The hospitality industry has been a high profile COVID casualty. For an already low margin business, the combination of prolonged closures followed by socially distanced openings, supply issues and staff shortages has been very damaging. For the UK, Brexit has magnified these effects. 

Figure 1 shows credit trends for the UK and US Restaurants and Bars sector.

Figure 1: Restaurants and Bars, UK vs. US

From March 2020, deterioration was initially steeper in the US, with credit risk rising by 60% by October 2020. UK credit risk also rose sharply over the same period, with a 40% increase over the same period.

Since then, the US has shown an erratic but generally positive trend (despite a sharp blip down in May 2021). The UK clearly saw a short-lived benefit from the “Eat Out to Help Out’ campaign in Q4 2020, but it has been in steady decline since the start of 2021. 
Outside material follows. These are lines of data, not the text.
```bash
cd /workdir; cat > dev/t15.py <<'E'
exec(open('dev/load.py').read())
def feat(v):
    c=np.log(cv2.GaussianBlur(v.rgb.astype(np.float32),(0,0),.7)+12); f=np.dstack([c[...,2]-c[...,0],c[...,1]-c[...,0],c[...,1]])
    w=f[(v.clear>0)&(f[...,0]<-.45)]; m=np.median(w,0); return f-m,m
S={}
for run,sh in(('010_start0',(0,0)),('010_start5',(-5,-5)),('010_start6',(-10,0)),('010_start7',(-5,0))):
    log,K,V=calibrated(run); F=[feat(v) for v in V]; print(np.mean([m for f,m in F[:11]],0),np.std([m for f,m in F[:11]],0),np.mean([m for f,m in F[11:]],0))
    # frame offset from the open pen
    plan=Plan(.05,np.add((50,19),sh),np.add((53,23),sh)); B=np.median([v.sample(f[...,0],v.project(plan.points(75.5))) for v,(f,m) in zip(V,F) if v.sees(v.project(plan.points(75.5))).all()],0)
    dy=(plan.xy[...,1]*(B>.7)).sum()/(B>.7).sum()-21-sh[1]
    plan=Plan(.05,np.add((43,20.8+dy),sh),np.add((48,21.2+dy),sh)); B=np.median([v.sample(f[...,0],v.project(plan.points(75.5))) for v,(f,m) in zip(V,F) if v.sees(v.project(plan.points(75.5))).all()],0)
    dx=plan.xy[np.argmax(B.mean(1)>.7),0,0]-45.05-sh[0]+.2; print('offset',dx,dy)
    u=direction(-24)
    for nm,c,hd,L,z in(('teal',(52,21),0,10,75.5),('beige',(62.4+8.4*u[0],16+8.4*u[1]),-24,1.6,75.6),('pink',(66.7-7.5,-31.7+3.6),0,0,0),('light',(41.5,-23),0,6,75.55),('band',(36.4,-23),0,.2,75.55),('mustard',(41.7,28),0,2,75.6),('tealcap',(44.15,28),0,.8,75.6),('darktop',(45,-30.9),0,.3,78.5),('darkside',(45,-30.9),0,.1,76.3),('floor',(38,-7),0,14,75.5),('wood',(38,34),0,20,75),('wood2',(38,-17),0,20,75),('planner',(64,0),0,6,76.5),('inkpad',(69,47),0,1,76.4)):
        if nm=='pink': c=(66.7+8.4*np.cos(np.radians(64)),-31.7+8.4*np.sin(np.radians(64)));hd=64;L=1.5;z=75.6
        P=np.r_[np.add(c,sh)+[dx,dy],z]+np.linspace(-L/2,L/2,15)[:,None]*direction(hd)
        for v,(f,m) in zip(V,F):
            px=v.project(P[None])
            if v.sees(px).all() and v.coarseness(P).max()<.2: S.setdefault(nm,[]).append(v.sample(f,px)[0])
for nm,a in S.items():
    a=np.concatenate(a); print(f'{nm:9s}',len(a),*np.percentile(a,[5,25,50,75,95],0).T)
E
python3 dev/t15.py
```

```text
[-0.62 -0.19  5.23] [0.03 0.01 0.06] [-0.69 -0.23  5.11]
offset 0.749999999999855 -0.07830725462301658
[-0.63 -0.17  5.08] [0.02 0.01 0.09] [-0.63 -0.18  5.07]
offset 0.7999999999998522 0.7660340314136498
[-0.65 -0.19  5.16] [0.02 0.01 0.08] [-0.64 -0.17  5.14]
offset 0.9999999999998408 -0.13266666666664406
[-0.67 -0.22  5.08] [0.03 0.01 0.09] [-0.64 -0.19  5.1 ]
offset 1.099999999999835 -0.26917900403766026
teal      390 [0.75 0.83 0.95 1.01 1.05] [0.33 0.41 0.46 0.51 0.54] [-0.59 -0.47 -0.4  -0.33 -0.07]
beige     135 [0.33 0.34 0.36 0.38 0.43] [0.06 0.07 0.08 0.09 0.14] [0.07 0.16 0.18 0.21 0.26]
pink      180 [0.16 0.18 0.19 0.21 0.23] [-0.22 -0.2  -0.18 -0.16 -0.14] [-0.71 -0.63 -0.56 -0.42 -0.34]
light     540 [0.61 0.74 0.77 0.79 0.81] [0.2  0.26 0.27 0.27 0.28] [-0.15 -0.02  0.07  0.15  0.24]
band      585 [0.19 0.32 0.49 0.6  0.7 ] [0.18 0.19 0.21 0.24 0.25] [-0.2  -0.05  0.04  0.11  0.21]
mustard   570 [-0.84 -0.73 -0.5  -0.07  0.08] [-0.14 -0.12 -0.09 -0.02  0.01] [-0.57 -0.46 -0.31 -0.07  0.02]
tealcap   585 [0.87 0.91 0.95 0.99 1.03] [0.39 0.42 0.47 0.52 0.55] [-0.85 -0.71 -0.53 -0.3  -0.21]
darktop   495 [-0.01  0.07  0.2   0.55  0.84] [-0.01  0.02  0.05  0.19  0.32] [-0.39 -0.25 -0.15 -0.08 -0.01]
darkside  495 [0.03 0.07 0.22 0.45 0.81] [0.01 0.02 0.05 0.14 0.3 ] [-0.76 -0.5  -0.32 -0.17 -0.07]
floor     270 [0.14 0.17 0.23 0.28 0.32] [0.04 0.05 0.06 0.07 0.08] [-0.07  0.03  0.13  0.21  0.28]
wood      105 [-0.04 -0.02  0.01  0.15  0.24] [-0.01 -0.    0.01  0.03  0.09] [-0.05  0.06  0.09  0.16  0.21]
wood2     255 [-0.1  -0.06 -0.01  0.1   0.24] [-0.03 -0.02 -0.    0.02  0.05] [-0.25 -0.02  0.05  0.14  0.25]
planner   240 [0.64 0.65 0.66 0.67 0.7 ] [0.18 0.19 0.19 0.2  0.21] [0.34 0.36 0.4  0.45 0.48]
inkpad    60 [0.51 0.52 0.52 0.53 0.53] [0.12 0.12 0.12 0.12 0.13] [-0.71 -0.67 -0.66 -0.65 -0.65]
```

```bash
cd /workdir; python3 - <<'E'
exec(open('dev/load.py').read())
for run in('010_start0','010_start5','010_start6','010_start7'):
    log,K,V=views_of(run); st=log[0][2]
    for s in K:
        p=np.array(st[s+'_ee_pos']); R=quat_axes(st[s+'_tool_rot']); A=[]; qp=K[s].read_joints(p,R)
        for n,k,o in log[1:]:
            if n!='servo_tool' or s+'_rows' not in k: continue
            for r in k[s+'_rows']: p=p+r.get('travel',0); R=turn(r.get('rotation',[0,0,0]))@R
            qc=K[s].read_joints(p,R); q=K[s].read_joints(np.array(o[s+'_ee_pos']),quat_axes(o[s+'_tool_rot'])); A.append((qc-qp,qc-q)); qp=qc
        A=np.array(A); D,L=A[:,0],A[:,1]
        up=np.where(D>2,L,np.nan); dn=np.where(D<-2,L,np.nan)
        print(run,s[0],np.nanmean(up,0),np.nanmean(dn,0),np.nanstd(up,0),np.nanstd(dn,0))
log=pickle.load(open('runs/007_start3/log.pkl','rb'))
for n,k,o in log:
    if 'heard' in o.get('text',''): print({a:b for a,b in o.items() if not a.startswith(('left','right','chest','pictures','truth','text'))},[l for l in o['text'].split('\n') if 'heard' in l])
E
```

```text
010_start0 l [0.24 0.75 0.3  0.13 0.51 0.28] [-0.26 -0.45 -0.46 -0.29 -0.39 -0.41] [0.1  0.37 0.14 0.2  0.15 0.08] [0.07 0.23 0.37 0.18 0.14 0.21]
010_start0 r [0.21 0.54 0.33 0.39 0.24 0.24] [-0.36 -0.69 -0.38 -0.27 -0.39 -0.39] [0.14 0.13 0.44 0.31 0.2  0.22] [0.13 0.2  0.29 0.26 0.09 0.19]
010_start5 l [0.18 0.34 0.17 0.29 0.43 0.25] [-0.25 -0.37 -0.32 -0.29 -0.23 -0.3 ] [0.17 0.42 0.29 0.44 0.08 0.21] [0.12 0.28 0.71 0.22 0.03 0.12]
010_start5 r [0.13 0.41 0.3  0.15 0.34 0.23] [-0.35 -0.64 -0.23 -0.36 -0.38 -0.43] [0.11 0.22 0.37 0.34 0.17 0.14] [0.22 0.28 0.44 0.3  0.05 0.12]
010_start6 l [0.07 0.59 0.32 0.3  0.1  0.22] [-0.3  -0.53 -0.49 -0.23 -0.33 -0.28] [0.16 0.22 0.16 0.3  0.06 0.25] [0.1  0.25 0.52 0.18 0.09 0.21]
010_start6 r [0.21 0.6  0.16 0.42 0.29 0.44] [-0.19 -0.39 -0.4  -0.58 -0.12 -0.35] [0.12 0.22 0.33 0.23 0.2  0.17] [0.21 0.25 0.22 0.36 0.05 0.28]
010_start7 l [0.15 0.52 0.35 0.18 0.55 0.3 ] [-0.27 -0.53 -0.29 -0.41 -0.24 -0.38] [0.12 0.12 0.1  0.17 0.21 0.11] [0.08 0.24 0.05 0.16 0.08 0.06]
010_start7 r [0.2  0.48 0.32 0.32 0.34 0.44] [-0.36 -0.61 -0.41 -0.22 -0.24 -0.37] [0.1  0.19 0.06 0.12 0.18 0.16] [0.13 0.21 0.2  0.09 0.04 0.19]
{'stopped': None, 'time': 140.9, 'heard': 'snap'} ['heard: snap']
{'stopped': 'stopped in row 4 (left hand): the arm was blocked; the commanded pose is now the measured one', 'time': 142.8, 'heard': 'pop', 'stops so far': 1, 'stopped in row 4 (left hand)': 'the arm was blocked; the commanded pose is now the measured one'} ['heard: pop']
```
The two sectors have now almost reversed positions since October 2020, with UK risk up 60% since the initial COVID outbreak while the US has recovered about a third of its initial deterioration.

These trends are reflected in the pattern of upgrades and downgrades for the Restaurants and Bars sector in the two countries.  Figure 2 breaks the pandemic period into the 6 months to August 2020 and the following 12 months to August 2021 [please continue below to access full report].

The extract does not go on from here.